В одной маленькой деревушке Жатки, которой сейчас уже не существует, нас приютила добрая одинокая бабушка. Следующий год мы прожили у неё. Мама по-прежнему рылась в полях, собирала в лесу грибы и ягоды, ходила по дорогам и просила милостыню. Через знакомых бабушке удалось пристроить маму в Гадяч – инженер местного водопровода дал ей работу и помог с комнатой в бараке. Гадяч был под немцами, но маме уже было всё равно: убьют так убьют, всё равно это не жизнь. Она копала лопатой траншеи глубиной 1,5 метра и обрубала ломом лед около водопроводных колонок. Я ей помогала. Так мы могли заработать на какую-никакую еду.
Когда в 1944 году Украина была освобождена от немцев, мы остались в Гадяче. Однажды к маме подошла жена того самого инженера и сказала: «Я всегда знала о вашей национальности, но не выдала, и всем сомневающимся доказывала, что вы русские». Сказать к слову, немцы давали вознаграждение тем, кто наводил их на еврейский след… Я помню эту женщину, всю её: и лицо, и фигуру, и голос, и её кружевной платок с бахромой. Я помню её так, словно мы распрощались с ней только что, а не семьдесят девять лет назад.
В начале 1946 года возле нашего барака меня остановил мужчина. Он схватил меня за плечи, отодвинул подальше, посмотрел безумно и поражённо мне в глаза.
- Тамара! Томочка, родная моя!..
Он обнял меня крепко, сильно, неистово и затрясся в рыданиях. Это был папа.
- Как вы тут оказались? Я пять лет искал вас везде и повсюду! За последний год исколесил всю страну!
Как же он постарел!.. И хромал. И высох. Четырёх пальцев не было на его левой руке, но это я заметила не сразу.
Мама чуть окончательно не сошла с ума от счастья. Папа рассказал, что в Москве из военкомата его сразу направили в воинскую часть и вернуться на вокзал он не смог. Всю войну он пытался нас разыскать, и даже представить себе не мог, что нас занесёт на Украину, на оккупированную территорию.

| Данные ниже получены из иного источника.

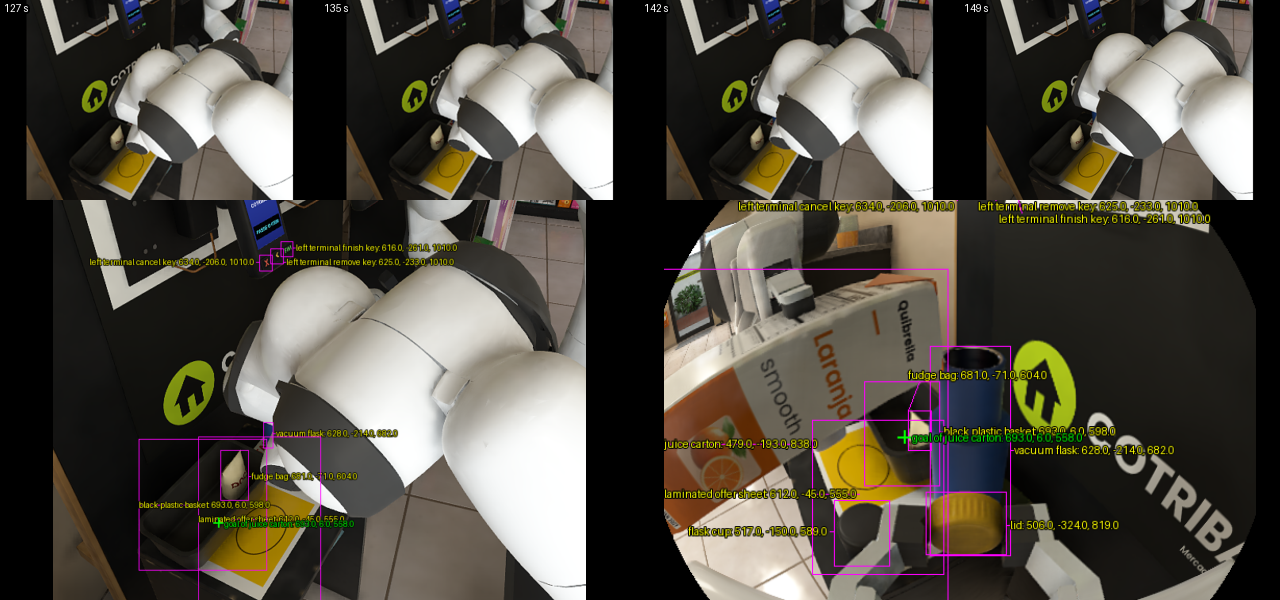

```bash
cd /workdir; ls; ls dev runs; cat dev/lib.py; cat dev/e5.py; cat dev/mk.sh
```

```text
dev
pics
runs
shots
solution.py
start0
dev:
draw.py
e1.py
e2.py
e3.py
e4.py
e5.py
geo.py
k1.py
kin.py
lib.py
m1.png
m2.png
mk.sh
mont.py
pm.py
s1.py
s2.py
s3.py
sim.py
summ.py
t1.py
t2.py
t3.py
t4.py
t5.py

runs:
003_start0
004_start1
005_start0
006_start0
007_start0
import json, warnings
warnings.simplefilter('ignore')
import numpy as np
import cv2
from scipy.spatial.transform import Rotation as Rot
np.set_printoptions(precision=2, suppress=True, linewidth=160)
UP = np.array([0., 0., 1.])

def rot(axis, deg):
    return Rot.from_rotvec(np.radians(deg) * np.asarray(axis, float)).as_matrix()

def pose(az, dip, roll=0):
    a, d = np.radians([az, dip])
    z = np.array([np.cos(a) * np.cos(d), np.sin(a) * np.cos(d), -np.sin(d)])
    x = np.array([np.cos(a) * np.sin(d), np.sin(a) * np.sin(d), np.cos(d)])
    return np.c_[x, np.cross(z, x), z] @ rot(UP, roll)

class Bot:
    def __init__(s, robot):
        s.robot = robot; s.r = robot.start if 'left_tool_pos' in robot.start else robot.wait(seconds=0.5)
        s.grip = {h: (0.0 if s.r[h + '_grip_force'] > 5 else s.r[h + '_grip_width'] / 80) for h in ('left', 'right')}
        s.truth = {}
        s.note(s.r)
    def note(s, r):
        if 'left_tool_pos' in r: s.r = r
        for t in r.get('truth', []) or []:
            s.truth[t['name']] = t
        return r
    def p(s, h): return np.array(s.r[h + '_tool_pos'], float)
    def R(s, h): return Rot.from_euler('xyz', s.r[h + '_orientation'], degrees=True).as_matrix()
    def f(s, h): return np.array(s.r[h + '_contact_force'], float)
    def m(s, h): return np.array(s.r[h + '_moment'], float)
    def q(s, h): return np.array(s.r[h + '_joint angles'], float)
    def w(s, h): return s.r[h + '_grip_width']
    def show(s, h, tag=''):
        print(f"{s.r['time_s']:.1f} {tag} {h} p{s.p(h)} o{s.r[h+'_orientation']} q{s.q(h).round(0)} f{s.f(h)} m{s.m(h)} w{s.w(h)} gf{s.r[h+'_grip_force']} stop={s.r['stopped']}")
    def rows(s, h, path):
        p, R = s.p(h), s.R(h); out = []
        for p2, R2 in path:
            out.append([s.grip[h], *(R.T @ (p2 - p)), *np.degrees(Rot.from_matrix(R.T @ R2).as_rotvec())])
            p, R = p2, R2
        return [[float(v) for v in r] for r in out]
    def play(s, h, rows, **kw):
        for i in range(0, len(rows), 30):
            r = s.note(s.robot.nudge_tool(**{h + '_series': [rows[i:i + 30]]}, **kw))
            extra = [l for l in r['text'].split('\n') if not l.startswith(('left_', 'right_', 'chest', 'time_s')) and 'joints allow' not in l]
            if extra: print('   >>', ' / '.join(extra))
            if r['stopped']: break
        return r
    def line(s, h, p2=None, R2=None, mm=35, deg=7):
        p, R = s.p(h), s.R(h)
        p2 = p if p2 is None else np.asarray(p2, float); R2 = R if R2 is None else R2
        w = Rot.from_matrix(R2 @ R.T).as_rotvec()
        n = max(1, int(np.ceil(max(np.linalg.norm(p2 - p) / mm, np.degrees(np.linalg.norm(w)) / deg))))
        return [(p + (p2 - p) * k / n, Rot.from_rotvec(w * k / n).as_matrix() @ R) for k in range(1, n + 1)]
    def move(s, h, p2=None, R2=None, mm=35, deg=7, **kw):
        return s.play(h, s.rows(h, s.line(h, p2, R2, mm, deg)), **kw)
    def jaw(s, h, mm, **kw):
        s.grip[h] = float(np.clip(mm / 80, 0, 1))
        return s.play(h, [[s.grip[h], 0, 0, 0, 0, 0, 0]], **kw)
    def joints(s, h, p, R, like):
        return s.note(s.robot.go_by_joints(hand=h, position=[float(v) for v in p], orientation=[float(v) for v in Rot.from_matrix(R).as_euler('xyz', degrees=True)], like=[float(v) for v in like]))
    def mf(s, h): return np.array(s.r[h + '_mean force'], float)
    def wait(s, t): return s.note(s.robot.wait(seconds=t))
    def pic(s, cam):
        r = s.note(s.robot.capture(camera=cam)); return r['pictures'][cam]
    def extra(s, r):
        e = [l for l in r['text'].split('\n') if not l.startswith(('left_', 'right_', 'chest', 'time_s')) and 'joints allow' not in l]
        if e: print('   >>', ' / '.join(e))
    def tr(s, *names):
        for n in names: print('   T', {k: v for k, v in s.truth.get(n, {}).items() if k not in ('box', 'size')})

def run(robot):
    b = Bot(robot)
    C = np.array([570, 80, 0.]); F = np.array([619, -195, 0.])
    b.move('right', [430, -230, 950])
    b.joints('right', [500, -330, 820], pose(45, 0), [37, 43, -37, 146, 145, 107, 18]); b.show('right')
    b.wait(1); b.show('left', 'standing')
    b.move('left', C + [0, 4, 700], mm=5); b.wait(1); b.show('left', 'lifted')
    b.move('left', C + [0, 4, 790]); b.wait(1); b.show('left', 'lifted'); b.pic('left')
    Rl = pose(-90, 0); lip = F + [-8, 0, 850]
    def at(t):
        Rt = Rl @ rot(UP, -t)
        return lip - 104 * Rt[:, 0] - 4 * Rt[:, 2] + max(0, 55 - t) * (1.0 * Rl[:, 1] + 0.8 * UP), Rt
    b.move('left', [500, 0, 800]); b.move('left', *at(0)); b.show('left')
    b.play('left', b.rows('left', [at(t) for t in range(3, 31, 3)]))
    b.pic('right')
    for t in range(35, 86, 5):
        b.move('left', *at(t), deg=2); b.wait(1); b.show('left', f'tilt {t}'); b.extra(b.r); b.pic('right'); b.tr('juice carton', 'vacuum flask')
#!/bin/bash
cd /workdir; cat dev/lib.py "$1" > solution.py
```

При первой же возможности мы поехали в Феодосию к родителям мамы. Там мы узнали страшную весть: ещё в декабре 1941 года фашисты расстреляли и бабушку, и дедушку, и вообще всех евреев города.
Моих родителей уже нет в живых. Но жива наша память о них и о всех тех лишениях, которые нам пришлось испытать во время войны.
По воспоминаниям Тамары Скепнер и Лидии Анохиной.